If you still have trouble even in a fresh virtual environment, can you please post the output of qml.about()?

The output of qml.about() is:
Name: PennyLane
Version: 0.38.1
Summary: PennyLane is a cross-platform Python library for quantum computing, quantum machine learning, and quantum chemistry. Train a quantum computer the same way as a neural network.
Home-page: GitHub - PennyLaneAI/pennylane: PennyLane is a cross-platform Python library for quantum computing, quantum machine learning, and quantum chemistry. Train a quantum computer the same way as a neural network.
Author:
Author-email:
License: Apache License 2.0
Location: C:\Users\iffat\anaconda\Lib\site-packages
Requires: appdirs, autograd, autoray, cachetools, networkx, numpy, packaging, pennylane-lightning, requests, rustworkx, scipy, toml, typing-extensions
Required-by: PennyLane_Lightning

Platform info: Windows-11-10.0.22631-SP0
Python version: 3.12.4
Numpy version: 1.26.4
Scipy version: 1.13.1
Installed devices:

  • default.clifford (PennyLane-0.38.1)
  • default.gaussian (PennyLane-0.38.1)
  • default.mixed (PennyLane-0.38.1)
  • default.qubit (PennyLane-0.38.1)
  • default.qubit.autograd (PennyLane-0.38.1)
  • default.qubit.jax (PennyLane-0.38.1)
  • default.qubit.legacy (PennyLane-0.38.1)
  • default.qubit.tf (PennyLane-0.38.1)
  • default.qubit.torch (PennyLane-0.38.1)
  • default.qutrit (PennyLane-0.38.1)
  • default.qutrit.mixed (PennyLane-0.38.1)
  • default.tensor (PennyLane-0.38.1)
  • null.qubit (PennyLane-0.38.1)
  • lightning.qubit (PennyLane_Lightning-0.38.0)
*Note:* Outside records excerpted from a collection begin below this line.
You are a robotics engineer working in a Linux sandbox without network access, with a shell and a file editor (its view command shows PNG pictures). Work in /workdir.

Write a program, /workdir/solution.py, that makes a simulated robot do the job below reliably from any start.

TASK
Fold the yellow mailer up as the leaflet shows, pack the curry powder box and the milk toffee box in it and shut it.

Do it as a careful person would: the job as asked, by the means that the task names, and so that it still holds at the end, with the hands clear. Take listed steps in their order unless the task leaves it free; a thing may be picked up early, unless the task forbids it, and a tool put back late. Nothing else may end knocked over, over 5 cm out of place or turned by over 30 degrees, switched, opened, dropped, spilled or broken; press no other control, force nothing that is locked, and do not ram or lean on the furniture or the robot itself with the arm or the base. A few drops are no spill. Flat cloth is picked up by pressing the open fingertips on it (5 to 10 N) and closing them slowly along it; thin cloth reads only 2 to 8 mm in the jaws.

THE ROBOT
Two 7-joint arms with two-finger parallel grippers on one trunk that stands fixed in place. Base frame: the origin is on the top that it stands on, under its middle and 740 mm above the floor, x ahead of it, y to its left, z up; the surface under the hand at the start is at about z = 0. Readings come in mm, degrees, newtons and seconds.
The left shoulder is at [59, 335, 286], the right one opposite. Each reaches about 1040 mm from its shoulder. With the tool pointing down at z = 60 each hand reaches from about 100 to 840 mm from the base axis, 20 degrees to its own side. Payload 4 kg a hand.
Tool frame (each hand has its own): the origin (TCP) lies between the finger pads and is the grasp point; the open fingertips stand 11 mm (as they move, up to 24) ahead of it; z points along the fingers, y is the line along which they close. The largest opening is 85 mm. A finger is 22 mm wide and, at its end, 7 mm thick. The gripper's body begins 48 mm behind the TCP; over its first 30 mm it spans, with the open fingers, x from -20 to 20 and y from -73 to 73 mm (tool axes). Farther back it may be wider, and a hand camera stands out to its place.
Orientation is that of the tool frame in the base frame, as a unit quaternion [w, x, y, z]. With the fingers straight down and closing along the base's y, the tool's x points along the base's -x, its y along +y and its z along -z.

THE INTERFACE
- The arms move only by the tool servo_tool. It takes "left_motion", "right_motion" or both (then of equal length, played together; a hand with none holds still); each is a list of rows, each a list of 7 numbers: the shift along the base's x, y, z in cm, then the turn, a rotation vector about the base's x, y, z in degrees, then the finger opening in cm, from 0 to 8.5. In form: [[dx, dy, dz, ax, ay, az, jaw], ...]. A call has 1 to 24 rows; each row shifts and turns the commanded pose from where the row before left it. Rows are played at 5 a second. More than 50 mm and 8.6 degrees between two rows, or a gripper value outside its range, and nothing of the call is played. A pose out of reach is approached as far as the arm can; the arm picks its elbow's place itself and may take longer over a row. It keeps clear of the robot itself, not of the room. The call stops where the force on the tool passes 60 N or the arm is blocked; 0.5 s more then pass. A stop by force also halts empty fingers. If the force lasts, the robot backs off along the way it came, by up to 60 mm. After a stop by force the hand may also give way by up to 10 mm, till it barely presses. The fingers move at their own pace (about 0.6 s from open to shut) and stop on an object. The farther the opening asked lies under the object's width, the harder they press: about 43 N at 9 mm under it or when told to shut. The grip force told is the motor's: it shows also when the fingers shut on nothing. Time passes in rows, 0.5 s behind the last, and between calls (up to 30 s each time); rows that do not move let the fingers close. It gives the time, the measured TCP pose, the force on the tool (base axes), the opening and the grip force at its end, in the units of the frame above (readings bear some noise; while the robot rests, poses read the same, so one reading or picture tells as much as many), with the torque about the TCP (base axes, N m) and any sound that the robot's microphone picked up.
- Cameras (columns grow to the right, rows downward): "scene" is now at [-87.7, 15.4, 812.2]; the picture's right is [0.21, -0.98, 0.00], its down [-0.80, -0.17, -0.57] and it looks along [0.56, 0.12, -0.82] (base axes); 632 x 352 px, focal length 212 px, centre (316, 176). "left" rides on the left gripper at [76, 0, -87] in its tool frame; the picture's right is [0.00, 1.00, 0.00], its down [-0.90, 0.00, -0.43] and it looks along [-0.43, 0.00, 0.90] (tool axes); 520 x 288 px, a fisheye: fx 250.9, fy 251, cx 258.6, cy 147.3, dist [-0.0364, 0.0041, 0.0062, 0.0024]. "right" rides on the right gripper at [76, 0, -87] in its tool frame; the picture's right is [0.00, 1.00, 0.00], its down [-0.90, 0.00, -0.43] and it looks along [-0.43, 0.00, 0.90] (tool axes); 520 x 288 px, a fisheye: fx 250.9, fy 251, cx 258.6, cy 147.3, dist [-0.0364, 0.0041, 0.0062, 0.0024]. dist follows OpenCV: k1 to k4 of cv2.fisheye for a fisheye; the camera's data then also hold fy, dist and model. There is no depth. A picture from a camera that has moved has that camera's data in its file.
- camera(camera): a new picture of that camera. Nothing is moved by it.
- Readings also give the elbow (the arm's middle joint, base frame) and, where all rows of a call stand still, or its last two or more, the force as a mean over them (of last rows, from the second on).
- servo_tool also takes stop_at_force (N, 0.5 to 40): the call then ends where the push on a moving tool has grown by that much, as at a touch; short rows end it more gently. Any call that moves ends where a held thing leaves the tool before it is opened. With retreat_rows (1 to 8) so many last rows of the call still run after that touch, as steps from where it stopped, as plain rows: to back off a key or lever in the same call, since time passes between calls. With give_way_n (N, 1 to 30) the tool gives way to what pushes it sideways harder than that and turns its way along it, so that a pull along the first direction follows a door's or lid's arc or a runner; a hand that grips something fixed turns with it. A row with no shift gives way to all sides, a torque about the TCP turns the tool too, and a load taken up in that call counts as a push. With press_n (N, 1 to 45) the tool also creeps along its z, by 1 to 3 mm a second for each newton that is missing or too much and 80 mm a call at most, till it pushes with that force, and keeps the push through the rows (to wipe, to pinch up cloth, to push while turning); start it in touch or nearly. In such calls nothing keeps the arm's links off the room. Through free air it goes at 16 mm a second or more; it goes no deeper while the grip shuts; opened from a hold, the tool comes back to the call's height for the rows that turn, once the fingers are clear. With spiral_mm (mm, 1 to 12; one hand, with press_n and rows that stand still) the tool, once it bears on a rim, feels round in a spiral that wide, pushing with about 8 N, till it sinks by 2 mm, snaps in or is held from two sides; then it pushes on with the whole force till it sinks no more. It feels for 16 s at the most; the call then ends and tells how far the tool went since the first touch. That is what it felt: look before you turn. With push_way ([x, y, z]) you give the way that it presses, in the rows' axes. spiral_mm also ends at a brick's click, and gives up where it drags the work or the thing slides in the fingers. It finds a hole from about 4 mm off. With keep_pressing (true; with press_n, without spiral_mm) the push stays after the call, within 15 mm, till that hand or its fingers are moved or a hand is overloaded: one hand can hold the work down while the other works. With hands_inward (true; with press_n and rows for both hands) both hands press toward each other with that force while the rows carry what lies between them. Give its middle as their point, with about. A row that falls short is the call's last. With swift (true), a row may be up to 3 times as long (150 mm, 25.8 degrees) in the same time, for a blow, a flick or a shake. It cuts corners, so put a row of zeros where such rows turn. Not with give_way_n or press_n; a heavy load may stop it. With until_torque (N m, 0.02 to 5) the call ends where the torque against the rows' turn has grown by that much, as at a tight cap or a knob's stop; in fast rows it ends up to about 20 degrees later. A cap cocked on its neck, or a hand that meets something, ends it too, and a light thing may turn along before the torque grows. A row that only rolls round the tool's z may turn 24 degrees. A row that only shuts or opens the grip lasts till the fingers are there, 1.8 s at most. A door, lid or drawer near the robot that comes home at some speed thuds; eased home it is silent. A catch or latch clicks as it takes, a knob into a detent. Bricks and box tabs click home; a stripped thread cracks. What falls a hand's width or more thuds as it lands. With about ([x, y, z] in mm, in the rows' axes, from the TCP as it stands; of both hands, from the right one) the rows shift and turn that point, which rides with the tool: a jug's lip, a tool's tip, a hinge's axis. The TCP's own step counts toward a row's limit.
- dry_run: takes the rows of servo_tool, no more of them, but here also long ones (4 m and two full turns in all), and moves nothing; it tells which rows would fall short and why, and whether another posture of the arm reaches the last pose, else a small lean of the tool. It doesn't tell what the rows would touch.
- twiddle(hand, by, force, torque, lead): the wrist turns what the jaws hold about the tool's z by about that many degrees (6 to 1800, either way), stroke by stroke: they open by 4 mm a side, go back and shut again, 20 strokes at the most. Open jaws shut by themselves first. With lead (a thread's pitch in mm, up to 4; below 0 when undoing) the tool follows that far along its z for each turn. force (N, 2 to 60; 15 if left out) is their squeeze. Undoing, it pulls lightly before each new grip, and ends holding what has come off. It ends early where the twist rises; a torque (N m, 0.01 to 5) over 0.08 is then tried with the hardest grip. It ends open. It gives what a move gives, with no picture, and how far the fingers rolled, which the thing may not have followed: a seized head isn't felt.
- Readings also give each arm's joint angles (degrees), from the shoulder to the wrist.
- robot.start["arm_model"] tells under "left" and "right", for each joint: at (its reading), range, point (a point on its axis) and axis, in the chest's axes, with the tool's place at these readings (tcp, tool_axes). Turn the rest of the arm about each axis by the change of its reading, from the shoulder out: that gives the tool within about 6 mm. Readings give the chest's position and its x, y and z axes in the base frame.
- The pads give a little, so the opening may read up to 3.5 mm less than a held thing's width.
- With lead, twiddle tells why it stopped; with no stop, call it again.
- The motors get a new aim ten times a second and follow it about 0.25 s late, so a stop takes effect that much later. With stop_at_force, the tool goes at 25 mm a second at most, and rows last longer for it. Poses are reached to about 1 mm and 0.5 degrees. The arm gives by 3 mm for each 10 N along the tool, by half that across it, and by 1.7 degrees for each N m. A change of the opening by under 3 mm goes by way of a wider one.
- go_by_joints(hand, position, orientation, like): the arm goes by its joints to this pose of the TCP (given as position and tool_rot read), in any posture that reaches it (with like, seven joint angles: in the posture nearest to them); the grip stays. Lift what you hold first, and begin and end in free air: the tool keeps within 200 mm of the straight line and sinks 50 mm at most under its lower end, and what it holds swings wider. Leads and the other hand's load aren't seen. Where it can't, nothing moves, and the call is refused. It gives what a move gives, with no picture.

I need guidance on how to make a new virtual environment.

Hi @Iffat_Arisa

Here’s my recommendation for creating a new virtual environment with Conda and installing PennyLane and quimb:

  1. Install Miniconda following the instructions here.
  2. Open your terminal (mac) or command line (Windows).
  3. Create a new Conda environment with: conda create --name <name_of_your_environment> python=3.10
  4. Activate the environment with: conda activate <name_of_your_environment>
  5. Install PennyLane with: python -m pip install pennylane
  6. Install other useful packages with: python -m pip install jupyter matplotlib quimb

Note that you will be installing 4 packages here: PennyLane, Jupyter, Matplotlib, and quimb. Also, note that where it says <name_of_your_environment> you can choose any name that you want.

I’ve tested it on a mac and this works, let me know if it works for you too!

Before installing, would I uninstall the current conda, python, jupiter, matplotlib, quimb?

Hi @Iffat_Arisa, there’s no need. When you create a new virtual environment it will be like a blank page. When you install these libraries within the environment your program will look there first. If it doesn’t find them then sometimes it will look in other places (if something didn’t get installed correctly), but normally everything should be isolated in the environment.